The code has been used successfully for the simulation of a two-dimensional metal coupled to a spin-density wave (SDW) order parameter (publications: [PRL], [supplementary], [PRB]). Correspondingly, the related class DetSDW is the most advanced, but there is also a more basic implementation for the repulsive half-filled Hubbard model in class DetHubbard.

Features:

• effective model-independent numerical stabilization
• efficient linear algebra using checkerboard break ups
• delayed local updates
• several types of global updates
• MPI-parallelized replica exchange mechanism
• control of finite size effects via artificial magnetic fluxes

Also included is mrpt, an implementation of the powerful multiple histogram reweighting method for parallel tempering / replica exchange Monte Carlo data. A detailed account of this method is given in my diploma thesis.

All software provided here is published under the Mozilla Public License (MPL) 2.0 (license, TL;DR). Copyright 2017 Max H. Gerlach

<!-- markdown-toc start - Don't edit this section. Run M-x markdown-toc-generate-toc again -->

Table of Contents

• Setup
  • Prerequisites
  • Included libraries
  • Compilation
• Usage
  • Single replica simulation
  • Replica exchange simulation
• Structure of DQMC code
• Executables
• Overview of source code files
• Limitations

<!-- markdown-toc end -->

Setup

Prerequisites

This code has only been tested on Linux. You will need the following to get started:

• A reasonably modern C++ compiler and standard library. These are known to work well:

  • g++ 4.9.4
  • Clang 3.4
  • Intel 15.0 in conjunction with the libraries coming with a recent g++

  Earlier versions might do the job (Intel 13 should be fine; g++ 4.6 may compile with some tinkering to work around its C++11 shortcomings, while some intermediate versions < 4.9.4 fail due to a bug).

• CMake version 2.8.5+

• Implementations of BLAS and LAPACK

  • OpenBlas and LAPACK packages work well
  • Intel MKL is a fast commercial alternative (commonly installed on compute clusters)

• FFTW 3.x

  • you can link to Intel MKL instead

• For replica exchange simulations: an implementation of MPI

  • Open MPI works well
  • Intel MPI is fine too

All of these should be available via your distribution's package manager or in the form of modules on your HPC cluster.

Included libraries

For simplicity (portions of) these libraries are included with this package:

• Armadillo 7.600.2 for high-level linear algebra
• dSFMT 2.1 for pseudo-random number generation
• Boost 1.51
• Dlib, used in the mrpt reweighting code
• cnpy, used in sdwcorr

License information is included within the respective subdirectories.

Compilation

Download a relase of the code or clone the git repository. To compile an optimized full build with default settings do:

cd Release
./runcmake.sh
make -j

After having run CMake you can alternatively build only select targets. For example, run make -j detqmcptsdwo2 to build all requirements for the executable to run parallelized replica exchange DQMC simulations of the O(2) SDW model.

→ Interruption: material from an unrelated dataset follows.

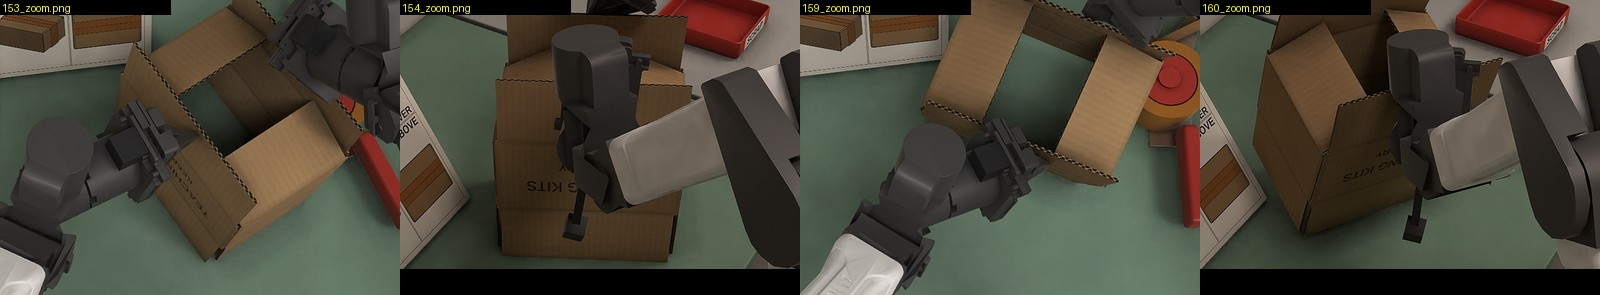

Go to the directory Debug instead of Release for a build with debug symbols, additional error checks, and no optimization.

If this does not work immediately, some tweaking may be necessary.

You can change the invocation of cmake in Release/runcmake.sh. For instance, to use clang instead of g++, edit it to read

cmake -DCMAKE_BUILD_TYPE=Release -DCMAKE_EXPORT_COMPILE_COMMANDS=ON -DUSE_GNU_COMPILER=OFF -DUSE_CLANG_COMPILER=ON  ../src

There are a couple more options defined in src/CMakeList.txt.

For more specific configuration you will have to directly edit the src/CMakeList.txt file. Its inital section contains logic for system specific build settings. It contains some example sections for the "Cheops" and "Jureca" HPC clusters, and for some machines running outdated system installations: the "l71" work station and the computers in a domain "thp". The parts of the CMake script that enable these specific settings are currently commented out. Use them as example guidelines to adapt the setup to your own machines.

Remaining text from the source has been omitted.